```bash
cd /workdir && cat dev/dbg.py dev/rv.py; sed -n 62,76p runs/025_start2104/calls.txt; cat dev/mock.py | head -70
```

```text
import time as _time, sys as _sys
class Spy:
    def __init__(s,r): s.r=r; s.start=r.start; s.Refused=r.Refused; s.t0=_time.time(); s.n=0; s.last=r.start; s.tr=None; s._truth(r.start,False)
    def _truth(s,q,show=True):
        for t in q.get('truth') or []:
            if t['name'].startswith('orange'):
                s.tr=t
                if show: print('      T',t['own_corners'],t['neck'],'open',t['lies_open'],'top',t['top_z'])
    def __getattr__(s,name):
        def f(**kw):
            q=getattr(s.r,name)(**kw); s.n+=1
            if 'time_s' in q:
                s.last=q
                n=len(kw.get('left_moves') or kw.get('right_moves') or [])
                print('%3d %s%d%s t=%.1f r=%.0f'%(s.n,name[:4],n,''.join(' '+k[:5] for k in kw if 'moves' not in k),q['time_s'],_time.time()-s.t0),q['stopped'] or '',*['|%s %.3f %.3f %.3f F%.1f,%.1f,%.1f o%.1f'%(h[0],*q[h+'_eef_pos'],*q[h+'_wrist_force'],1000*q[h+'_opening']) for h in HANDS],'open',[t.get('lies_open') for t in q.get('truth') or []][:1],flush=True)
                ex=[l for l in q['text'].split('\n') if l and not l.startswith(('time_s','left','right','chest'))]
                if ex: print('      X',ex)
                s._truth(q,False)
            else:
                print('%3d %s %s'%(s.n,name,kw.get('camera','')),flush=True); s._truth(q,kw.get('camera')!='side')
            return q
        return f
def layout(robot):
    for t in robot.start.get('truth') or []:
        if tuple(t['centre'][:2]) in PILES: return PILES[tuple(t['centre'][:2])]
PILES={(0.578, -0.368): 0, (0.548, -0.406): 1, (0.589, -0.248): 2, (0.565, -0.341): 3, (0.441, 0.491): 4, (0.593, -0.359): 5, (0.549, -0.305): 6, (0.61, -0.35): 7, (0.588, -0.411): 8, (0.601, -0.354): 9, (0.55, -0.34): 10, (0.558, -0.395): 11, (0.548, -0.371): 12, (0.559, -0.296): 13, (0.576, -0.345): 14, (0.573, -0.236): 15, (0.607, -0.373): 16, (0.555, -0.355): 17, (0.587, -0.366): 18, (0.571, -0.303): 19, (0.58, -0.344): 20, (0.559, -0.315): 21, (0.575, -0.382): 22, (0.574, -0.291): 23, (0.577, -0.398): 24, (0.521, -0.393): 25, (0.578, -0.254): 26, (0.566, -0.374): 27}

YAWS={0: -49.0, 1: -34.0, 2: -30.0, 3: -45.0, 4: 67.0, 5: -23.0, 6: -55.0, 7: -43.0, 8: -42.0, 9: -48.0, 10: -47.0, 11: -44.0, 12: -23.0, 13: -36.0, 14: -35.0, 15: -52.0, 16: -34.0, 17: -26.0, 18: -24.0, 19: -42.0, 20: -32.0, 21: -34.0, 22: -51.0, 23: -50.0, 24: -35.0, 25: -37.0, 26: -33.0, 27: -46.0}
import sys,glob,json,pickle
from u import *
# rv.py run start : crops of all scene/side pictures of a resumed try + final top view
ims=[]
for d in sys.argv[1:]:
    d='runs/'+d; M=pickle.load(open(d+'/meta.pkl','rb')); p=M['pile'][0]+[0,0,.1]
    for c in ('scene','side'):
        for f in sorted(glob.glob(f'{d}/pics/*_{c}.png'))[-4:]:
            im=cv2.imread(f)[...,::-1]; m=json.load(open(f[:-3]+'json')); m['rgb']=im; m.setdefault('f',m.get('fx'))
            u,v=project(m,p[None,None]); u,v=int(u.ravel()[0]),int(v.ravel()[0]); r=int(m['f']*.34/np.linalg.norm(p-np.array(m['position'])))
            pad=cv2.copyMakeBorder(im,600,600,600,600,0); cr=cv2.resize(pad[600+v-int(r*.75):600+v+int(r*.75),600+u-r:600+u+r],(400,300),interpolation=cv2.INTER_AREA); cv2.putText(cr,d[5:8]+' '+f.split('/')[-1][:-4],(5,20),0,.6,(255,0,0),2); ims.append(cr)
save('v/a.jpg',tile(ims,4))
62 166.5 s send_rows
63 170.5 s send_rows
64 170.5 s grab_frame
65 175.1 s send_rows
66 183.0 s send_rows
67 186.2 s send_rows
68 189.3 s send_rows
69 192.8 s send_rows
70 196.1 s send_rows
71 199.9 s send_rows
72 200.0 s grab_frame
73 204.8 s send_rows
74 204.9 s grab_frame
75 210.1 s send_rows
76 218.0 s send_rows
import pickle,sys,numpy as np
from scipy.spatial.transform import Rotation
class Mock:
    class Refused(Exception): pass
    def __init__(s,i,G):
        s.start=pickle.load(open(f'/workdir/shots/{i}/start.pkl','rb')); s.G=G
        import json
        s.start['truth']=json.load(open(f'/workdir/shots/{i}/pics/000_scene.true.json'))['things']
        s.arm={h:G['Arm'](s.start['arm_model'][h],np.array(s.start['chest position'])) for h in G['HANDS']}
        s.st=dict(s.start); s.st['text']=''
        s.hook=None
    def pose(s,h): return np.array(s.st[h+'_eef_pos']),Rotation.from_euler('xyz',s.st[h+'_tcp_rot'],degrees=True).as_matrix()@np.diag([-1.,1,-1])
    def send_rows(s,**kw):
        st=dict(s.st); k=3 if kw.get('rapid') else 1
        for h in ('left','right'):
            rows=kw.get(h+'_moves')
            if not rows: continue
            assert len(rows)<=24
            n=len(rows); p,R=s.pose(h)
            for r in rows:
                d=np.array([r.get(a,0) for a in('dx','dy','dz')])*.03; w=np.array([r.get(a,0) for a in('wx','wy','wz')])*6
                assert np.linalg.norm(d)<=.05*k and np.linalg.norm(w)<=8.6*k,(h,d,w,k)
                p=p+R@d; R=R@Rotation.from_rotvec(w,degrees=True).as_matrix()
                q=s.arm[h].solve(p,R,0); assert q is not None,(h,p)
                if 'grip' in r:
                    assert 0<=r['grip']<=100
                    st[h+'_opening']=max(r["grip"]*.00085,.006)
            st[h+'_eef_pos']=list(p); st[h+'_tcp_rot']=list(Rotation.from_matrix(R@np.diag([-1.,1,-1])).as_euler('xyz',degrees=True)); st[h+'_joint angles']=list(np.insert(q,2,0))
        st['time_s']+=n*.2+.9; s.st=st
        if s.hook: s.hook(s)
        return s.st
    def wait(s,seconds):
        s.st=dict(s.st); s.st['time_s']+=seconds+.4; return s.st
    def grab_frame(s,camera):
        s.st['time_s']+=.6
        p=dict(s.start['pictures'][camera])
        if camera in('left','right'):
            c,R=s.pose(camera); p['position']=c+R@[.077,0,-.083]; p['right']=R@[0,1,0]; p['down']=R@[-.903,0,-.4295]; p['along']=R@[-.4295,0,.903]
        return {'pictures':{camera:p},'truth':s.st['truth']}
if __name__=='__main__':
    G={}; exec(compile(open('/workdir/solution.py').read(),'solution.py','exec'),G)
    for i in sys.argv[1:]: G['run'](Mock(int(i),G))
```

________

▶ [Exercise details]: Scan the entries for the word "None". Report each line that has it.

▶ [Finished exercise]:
    def __init__(s,r): s.r=r; s.start=r.start; s.Refused=r.Refused; s.t0=_time.time(); s.n=0; s.last=r.start; s.tr=None; s._truth(r.start,False)
            u,v=project(m,p[None,None]); u,v=int(u.ravel()[0]),int(v.ravel()[0]); r=int(m['f']*.34/np.linalg.norm(p-np.array(m['position'])))
        s.hook=None
                q=s.arm[h].solve(p,R,0); assert q is not None,(h,p)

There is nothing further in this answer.